Looking at the result of the pulling simulation is possible (on your local machine!) without a gmx trjconv because the position restraints keep our amino acids from drifting:

vmd eq.gro pull.xtc (or vmd eq.gro md.xtc)

Use Mouse > Label > Bonds , then click on the NZ and OD atoms. Go to Graphics > Labels > Bonds, highlight your new distance, go to Graph, and click Graph. In this way, we can see in VMD without actually using gmx distance and xmgrace, how the distances between NZ and OD atoms fluctuate in the simulation. You can also keep in mind that the restraints were defined between NZ and CG, because there are two OD atoms, so this will change the resulting distances slightly.
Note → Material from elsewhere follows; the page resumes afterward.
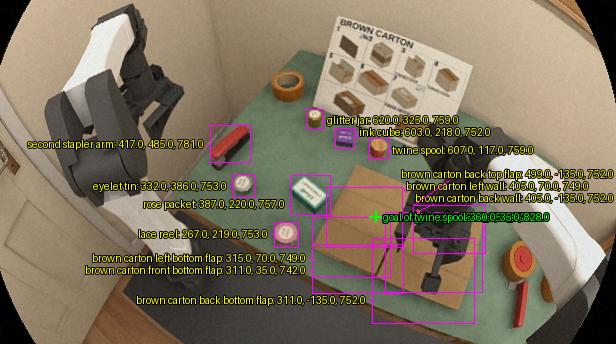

We will now use the shell script (back on the cluster!) get_distances.sh via gmx distance, which will separate the trajectory into ALL frames, and write out the distance for each frame to the file summary_distances.dat.

To get a graphical output of summary_distances.dat, we need to switch to the local machine, and type:
python myplot.py see dist.png However, this is the same as the VMD graph, so we can skip it.

8. Performing the USMD
Now, we are using the pull simulation data, binning our newly acquired conf*.gro files into the umbrella windows. Change the path variables via vim setup.py and then then run python setup.py.
The output of the script tells us which frames will be used for which window, for example:

	0.1 1 conf4140.gro
	0.2 2 conf122.gro
	0.3 3 conf0.gro
	0.4 4 conf84.gro
	0.5 5 conf1366.gro
	0.6 6 conf1370.gro
	0.7 7 conf1395.gro
	0.8 8 conf1550.gro
	0.9 9 conf1562.gro

For the actual USMD, we will need to run 9 independent 1 ns simulations but we automate this in a job file. First, we need to fill the templates folder:

cp eq/*.itp templates/

cp eq/K_D.top templates/

cp eq/index.ndx templates/

Again, change the paths in the job files:

vim us.job (and vim analysis.job)

and then submit the job (it will take about 1h total):

qsub us.job

If we take another look at the us.mdp, no force to pull is used, while we are still using the pull_coord1_type = umbrella, as before. Instead, we hold each window in place. Once that is finished, we can run the analysis job:

qsub analysis.job

And visualize the results on your local machine using:

xmgrace -nxy histo.xvg xmgrace profile.xvg

The histogram shows us whether the restraints worked and if the overlap between windows is big enough. The energy profile shows the final result that is an approximation of the potential of mean force between Lysine and Aspartate.